Mia Wasikowska, Tom Hiddleston, Jessica Chastain, Charlie Hunna

119 min.
21 octobre 2015
CRIMSON PEAK

« Le fantôme n’est qu’une métaphore »

Amusant car c’est un vrai spectre qui met en garde Edith Cushing ( Mia Wasikowska) contre les dangers de Crimson Peak. Des années plus tard, loin d’avoir oublié, Edith nourrit une passion plutôt malsaine pour les fantômes, qu’elle partage avec Thomas Sharpe (Tom Hiddleston), entrepreneur désargenté qu’elle va épouser et rejoindre dans sa belle maison située tout en haut d’un mont de terre d’argile pourpre que les villageois surnomment, coïncidence, Crimson Peak. 
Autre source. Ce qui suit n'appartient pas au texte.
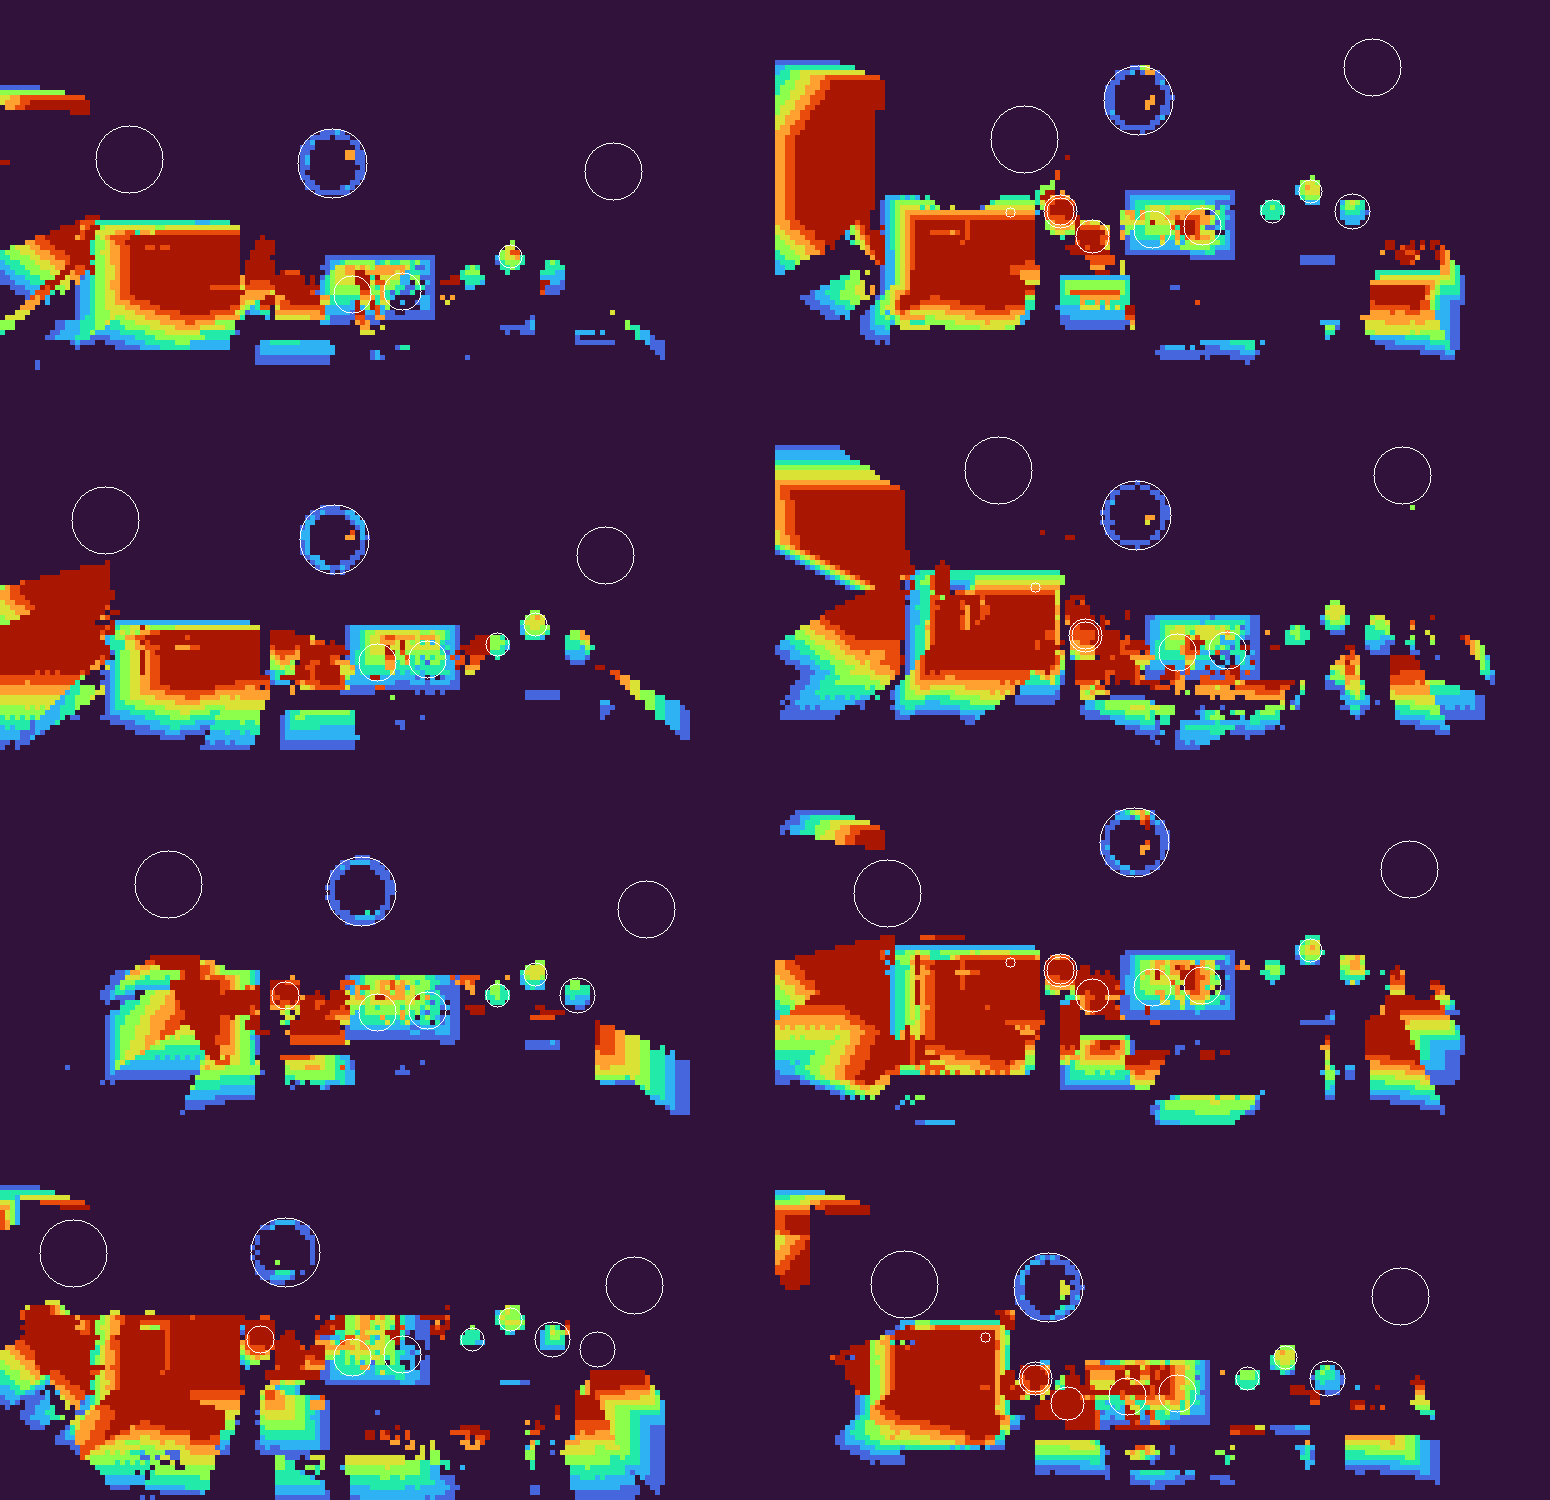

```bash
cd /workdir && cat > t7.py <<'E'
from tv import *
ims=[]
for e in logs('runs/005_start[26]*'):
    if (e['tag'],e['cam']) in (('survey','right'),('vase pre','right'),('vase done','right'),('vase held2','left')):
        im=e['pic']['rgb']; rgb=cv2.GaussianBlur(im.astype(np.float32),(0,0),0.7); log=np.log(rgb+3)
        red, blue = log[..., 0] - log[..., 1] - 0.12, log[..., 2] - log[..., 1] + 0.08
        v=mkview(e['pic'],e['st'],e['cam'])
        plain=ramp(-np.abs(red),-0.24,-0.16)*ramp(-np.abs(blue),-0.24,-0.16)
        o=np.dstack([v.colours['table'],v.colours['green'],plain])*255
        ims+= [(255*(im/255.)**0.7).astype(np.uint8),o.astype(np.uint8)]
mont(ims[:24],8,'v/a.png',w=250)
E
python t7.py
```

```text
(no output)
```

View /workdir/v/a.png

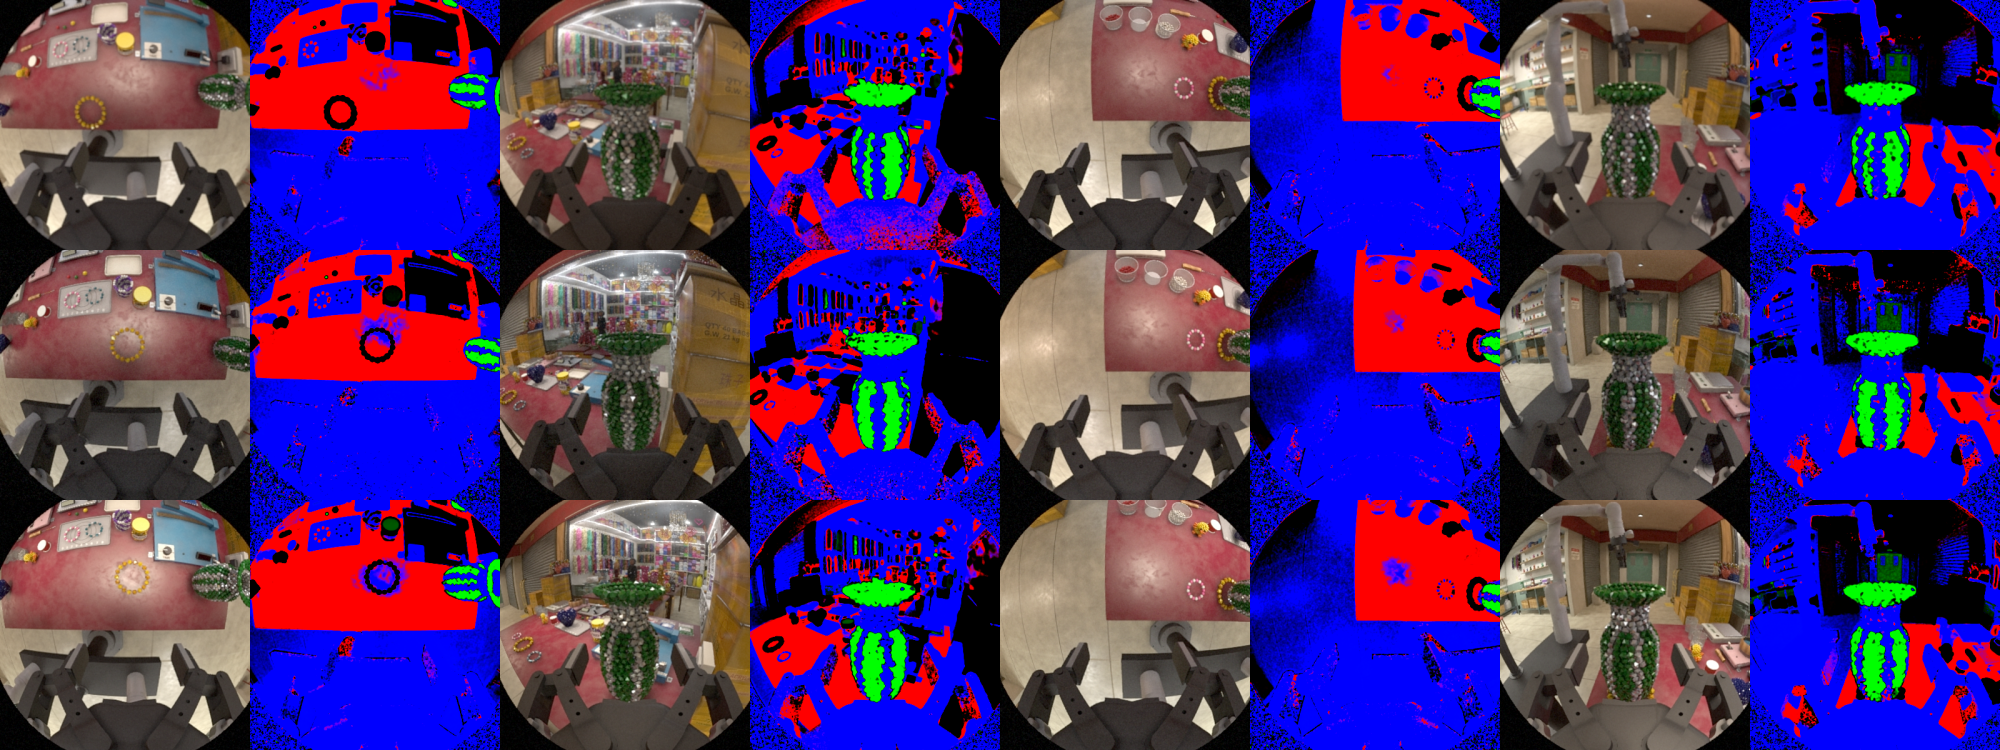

Qu’est-ce que les fantômes ont à faire là-dedans ? Pas grand-chose. Le monde hispanique depuis le début des années 2000 a donné une grande importance à la figure du spectre, entité portant en elle toute la violence, mais aussi la sagesse, de l’Histoire. Guillermo Del Toro, réalisateur du film, avait lui-même dans El Espinazo Del Diablo*  théorisé ce rôle essentiel de la métaphore spectrale comme représentation de la mémoire collective. Son retour au fantôme était donc porteur de beaucoup de promesses, non tenues. 

Ici les fantômes tous plus effrayants les uns que les autres ne sont qu’un prétexte d’horreur, une décoration lugubre de plus de la triste Crimson Peak, qui s’efface face à l’histoire. Et l’histoire vaut-elle le détour ? Non.
Qualifiée de « romance gothique », l’intrigue est plutôt un thriller (un peu) gore illustrant l’Amour, avec une grande hache.  

Le gothique est bien présent cependant, le manoir de Crimson Peak, construit de toutes pièces par Guillermo Del Toro, est de loin le meilleur des acteurs, un personnage vibrant et respirant qui vaut à lui seul le détour. 

Dans son ensemble, Crimson Peak se veut un film métaphore de la violence intemporelle de l’amour. Si les figures de style nécessaires à ce message sont bien mises en place, un scénario facile les écrase rapidement pour laisser place à un divertissement superficiel.

Au final donc, beaucoup de promesses, beaucoup de déceptions. Les amateurs d’horreur pourraient y trouver leur compte, les fans de Guillermo Del Toro apprécier les références à ses œuvres précédentes, mais force est de constater que la subtilité scénaristique et la beauté poétique habituelle de Del Toro ne sont plus que des spectres d’eux-mêmes.

Aurélie Waeterinckx

* El Espinazo Del Diablo (Guillermo Del Toro, 2001) est un conte métaphorique mettant en scène un orphelinat, métaphore de la dictature franquiste, hanté par un jeune fantôme représentant ouvertement la violence réprimée de la guerre.